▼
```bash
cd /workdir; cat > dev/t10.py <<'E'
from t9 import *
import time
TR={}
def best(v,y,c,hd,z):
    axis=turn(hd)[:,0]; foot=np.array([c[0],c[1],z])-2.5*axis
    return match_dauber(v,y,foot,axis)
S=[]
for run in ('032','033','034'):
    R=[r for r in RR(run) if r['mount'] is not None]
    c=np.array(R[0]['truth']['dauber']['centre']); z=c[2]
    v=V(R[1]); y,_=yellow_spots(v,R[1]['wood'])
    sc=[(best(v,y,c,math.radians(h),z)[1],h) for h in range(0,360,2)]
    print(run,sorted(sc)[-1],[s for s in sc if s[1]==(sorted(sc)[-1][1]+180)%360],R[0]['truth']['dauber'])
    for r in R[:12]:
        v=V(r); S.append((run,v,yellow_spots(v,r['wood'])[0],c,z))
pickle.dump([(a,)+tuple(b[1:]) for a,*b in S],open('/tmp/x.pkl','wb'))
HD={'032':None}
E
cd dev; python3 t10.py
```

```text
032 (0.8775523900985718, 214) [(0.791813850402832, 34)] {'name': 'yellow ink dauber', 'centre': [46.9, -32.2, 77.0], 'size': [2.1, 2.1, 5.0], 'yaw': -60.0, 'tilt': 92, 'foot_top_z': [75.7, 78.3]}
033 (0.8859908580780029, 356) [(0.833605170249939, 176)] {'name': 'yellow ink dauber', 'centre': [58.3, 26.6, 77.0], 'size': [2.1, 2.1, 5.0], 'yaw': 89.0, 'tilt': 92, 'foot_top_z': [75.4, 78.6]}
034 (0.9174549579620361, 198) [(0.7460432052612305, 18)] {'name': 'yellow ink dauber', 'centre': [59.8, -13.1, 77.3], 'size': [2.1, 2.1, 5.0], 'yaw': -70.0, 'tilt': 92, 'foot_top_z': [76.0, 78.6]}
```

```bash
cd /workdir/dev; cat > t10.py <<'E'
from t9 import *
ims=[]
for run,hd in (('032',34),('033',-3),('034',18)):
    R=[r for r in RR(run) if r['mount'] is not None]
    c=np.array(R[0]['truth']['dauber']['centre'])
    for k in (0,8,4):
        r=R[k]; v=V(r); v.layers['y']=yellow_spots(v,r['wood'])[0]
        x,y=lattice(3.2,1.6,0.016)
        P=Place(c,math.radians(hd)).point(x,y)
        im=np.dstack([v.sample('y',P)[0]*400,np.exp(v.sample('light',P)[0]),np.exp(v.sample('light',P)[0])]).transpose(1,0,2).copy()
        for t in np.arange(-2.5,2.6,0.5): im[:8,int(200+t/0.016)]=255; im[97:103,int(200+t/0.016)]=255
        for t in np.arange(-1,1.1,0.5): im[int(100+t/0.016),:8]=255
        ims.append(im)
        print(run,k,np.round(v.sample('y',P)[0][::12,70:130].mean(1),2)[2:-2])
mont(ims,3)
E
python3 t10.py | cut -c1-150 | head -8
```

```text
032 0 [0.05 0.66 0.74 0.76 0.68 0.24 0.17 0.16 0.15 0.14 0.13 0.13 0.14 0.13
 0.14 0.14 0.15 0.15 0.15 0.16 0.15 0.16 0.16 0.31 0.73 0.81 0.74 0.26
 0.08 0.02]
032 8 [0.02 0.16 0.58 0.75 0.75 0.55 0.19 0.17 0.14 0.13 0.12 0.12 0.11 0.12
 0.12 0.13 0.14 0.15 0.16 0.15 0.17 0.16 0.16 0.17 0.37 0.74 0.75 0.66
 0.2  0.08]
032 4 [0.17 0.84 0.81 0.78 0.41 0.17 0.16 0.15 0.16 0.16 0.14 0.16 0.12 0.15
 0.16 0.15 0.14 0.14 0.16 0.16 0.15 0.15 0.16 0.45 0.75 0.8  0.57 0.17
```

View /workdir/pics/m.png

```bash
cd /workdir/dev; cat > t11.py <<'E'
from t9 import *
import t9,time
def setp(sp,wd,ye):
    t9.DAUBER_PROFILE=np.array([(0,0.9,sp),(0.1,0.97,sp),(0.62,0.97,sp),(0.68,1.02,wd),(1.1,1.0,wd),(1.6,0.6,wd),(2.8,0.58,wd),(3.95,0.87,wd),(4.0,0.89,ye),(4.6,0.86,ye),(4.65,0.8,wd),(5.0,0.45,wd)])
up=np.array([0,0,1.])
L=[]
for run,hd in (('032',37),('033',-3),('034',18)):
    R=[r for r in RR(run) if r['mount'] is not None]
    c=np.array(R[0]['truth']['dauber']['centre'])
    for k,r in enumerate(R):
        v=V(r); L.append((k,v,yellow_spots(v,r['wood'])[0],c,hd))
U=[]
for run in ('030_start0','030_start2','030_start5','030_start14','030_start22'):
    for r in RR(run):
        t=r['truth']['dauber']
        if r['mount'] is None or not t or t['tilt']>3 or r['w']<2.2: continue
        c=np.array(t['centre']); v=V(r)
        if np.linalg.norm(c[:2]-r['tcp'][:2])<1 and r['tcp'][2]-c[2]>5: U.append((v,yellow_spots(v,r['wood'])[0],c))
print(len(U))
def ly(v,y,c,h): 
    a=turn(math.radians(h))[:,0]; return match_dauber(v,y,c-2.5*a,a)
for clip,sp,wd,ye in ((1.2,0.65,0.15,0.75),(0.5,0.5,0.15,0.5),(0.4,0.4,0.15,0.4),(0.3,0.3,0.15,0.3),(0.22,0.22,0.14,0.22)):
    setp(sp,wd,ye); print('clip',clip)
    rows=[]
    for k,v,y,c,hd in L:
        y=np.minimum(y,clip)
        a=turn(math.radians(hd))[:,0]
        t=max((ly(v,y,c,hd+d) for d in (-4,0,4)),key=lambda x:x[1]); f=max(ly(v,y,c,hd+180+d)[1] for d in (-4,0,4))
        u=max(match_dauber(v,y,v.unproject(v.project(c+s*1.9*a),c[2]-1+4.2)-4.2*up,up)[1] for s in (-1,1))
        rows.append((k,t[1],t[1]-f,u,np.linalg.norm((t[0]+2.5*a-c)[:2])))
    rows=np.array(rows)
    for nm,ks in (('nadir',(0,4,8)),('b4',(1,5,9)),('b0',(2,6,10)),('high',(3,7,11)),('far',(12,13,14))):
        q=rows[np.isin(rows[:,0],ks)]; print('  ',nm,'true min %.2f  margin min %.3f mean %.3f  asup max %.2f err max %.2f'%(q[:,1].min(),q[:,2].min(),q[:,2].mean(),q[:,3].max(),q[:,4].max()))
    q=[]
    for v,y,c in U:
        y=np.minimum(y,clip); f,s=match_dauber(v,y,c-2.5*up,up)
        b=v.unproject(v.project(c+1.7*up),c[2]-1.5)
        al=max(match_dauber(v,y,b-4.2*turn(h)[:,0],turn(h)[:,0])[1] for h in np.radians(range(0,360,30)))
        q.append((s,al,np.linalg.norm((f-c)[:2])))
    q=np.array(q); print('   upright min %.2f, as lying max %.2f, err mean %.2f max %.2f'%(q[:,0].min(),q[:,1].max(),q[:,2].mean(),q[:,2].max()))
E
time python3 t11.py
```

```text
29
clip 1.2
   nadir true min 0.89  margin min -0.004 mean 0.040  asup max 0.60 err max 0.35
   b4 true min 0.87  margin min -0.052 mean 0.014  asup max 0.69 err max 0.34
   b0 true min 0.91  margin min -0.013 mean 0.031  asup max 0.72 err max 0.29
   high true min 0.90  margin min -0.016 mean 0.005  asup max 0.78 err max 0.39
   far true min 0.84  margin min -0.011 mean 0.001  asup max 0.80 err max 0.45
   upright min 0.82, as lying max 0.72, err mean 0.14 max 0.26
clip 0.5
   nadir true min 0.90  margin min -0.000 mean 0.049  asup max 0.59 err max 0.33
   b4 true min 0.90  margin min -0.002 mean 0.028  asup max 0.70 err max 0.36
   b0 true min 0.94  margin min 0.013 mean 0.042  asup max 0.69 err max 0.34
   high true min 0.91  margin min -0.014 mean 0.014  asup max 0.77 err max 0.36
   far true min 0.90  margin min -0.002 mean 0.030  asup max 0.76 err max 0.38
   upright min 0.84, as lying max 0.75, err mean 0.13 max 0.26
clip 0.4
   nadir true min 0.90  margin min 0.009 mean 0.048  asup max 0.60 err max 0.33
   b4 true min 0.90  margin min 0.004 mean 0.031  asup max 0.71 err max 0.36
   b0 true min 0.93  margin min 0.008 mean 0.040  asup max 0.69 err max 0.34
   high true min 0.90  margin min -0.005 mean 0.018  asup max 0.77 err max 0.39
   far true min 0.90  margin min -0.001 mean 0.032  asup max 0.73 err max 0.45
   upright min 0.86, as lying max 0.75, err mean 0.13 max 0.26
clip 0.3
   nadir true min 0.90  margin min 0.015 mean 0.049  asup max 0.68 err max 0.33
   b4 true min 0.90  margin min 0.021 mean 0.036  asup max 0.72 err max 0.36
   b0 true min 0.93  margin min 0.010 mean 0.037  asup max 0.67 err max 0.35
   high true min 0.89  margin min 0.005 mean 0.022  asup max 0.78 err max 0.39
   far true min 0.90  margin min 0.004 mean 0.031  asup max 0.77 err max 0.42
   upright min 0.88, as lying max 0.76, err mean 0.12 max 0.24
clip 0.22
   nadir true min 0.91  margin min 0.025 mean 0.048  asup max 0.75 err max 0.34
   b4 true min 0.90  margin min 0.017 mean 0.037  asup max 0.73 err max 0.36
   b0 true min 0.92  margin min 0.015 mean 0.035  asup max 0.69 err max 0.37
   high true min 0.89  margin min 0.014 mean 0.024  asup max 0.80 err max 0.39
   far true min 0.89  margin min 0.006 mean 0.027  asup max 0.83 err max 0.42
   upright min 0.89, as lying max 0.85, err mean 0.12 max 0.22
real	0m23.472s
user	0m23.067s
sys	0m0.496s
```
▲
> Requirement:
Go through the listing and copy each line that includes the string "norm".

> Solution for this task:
        if np.linalg.norm(c[:2]-r['tcp'][:2])<1 and r['tcp'][2]-c[2]>5: U.append((v,yellow_spots(v,r['wood'])[0],c))
        rows.append((k,t[1],t[1]-f,u,np.linalg.norm((t[0]+2.5*a-c)[:2])))
        q.append((s,al,np.linalg.norm((f-c)[:2])))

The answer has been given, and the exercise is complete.